A small group of foreign journalists every year gets a rare opportunity to visit the Tibetan plateau barren and ringed by dense groves at the invitation of the Chinese government to showcase the progress Tibet has made since the Chinese ‘takeover'.

This correspondent was part of the foreign media tour of Tibet in the recent past.

The tastefully lit square with magnificent fountains facing the famed, majestic Potala Palace, once the seat of the Dalai Lama, is the most visited place, especially in the evening.

In Lhasa, which in Tibetan language means holy land, the sun sets normally in summer at around 9 p.m.

Transcending geographical barriers, Hindi movies and love songs make their presence felt in mobile ringtones and even the lips of the Chinese youth in Tibet.

When this correspondent visited the Beijing Experimental School in Lhasa, a big screen at the entrance showcased students swaying to the "Chaiyya chaiyyaa" song from the Shah Rukh Khan-starrer Hindi film "Dil Se".

Government officials say that Indian films, dubbed in Mandarin, get released simultaneously in Lhasa with the mainland. The upscale Lhasa has four cinemas.

The 1,300-year-old Potala Palace, included in the UNESCO World Heritage List in 1994, with seven golden peaks on the main building, is a model of ancient architecture and home to over 100,000 pieces of cultural relics such as murals, stupas, statues, ‘thangkas' and rare sutras.

The authorities restrict visitors to the Potala Palace to less than 4,000 a day and it stays open from 9 a.m. to 5.30 p.m.

In 2002, the Chinese government invested a total 179.3 million yuan in the renovation of the palace. Every year renovation is being carried out by painting the interior and exterior walls of the Potala Palace.

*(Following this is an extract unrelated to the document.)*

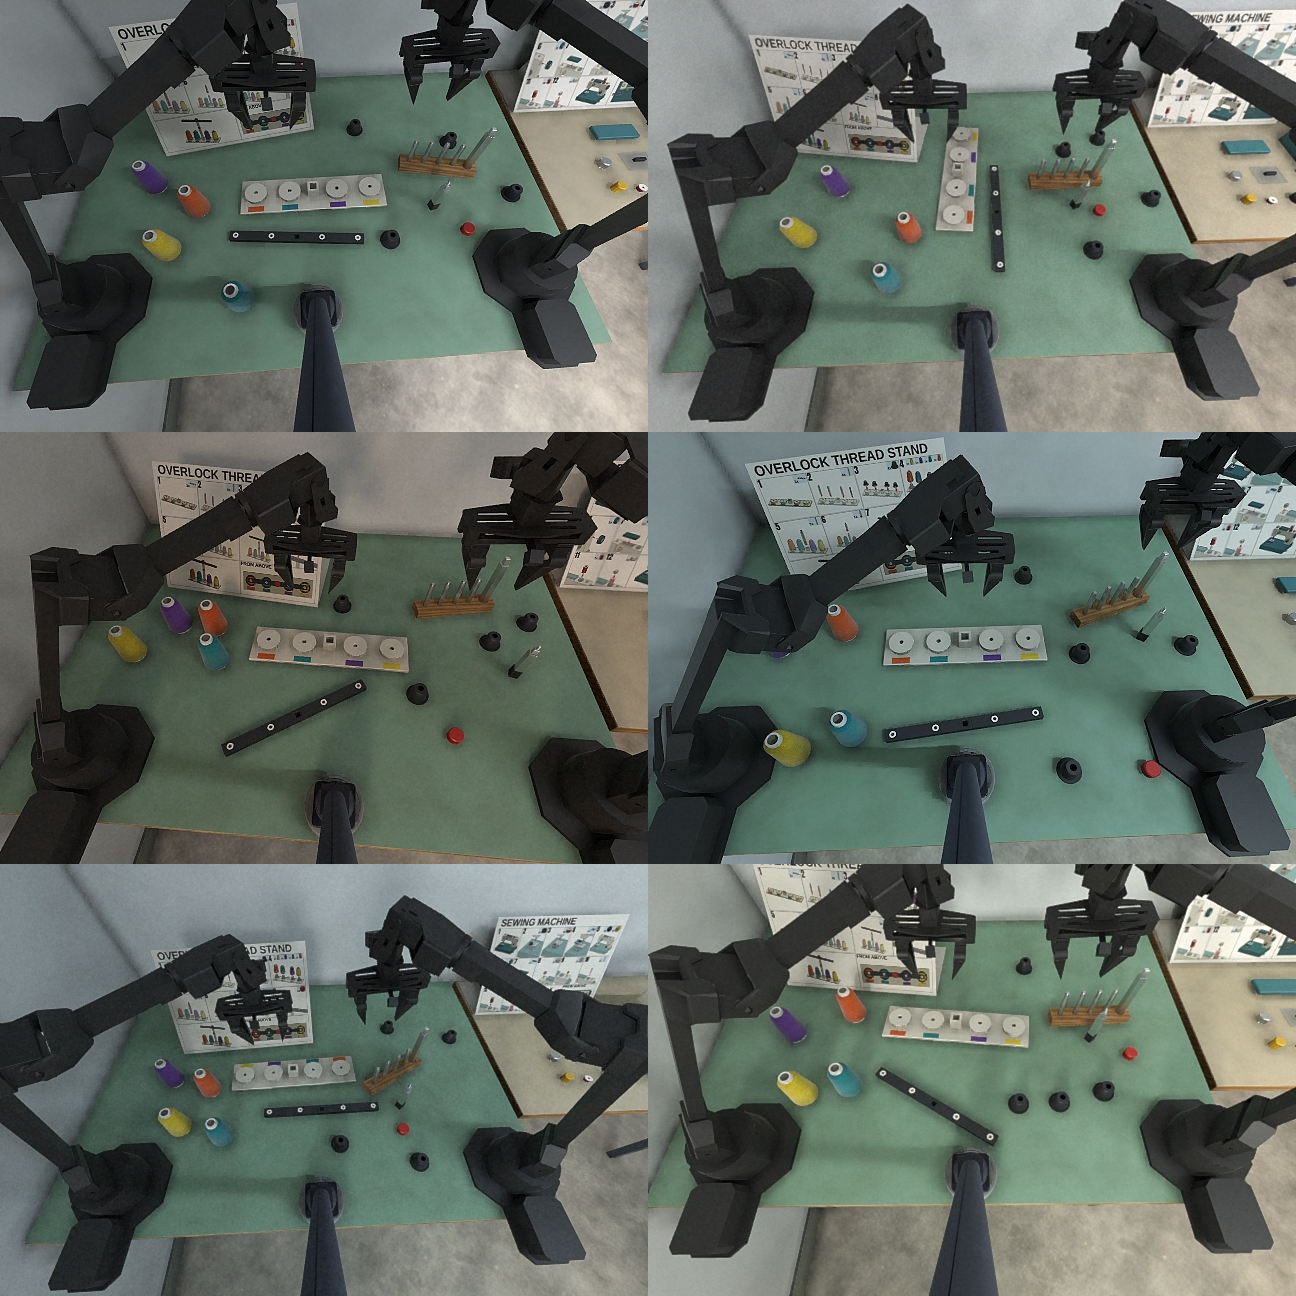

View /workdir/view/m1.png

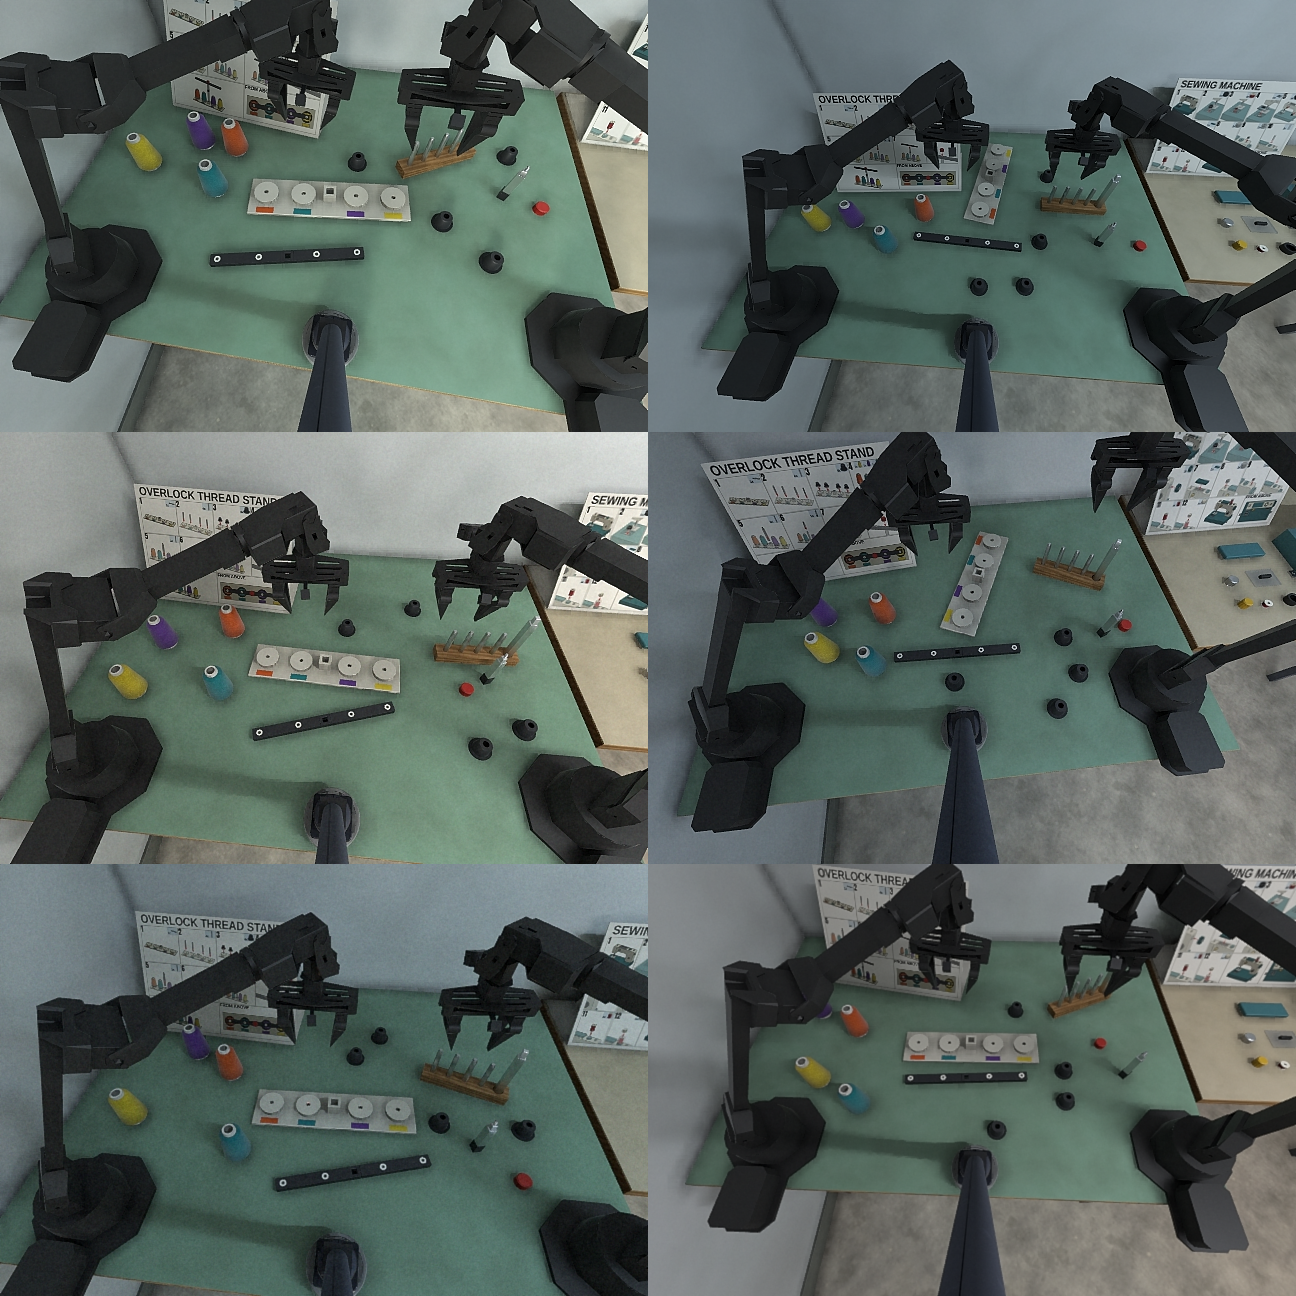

The Potala Palace, which symbolises Tibetan Buddhism and its central role in the traditional administration of Tibet, was first built by the Tibetan king Songtsen Gampo in the 7th century and it was rebuilt in the mid 17th century by the fifth Dalai Lama.

According to UNESCO, the Potala Palace, noteworthy for its unique architecture globally, reached its present size and form in the years that followed as a result of repeated renovation and expansion.

The Potala Palace, together with the Norbulingka and the Sakya Monastery, are the three main Tibetan cultural heritage sites in Lhasa.

The current Dalai Lama, the Tibetan spiritual leader, lives in exile in Dharamsala in the northern Indian hill state of Himachal Pradesh.

He escaped to India from the Potala Palace in 1959 along with his followers after China crushed an uprising in Tibet.

India has a literary connection with Tibet and one of its most widely travelled writers, Rahul Sankrityayan, is still close to the heart of the Chinese people, even after eight decades.

His memory is preserved in a memorial to renowned Tibetan scholar, poet and thinker Gedun Chophel, who was Sankrityayan's fellow traveller, in the capital Lhasa.

Located on the popular Barkhor Street in the vicinity of the Jokhang Temple, the important cultural relics in the heart of old Lhasa, the Gedun Chophel Memorial was opened in his last residence to the public after renovation on November 11, 2013.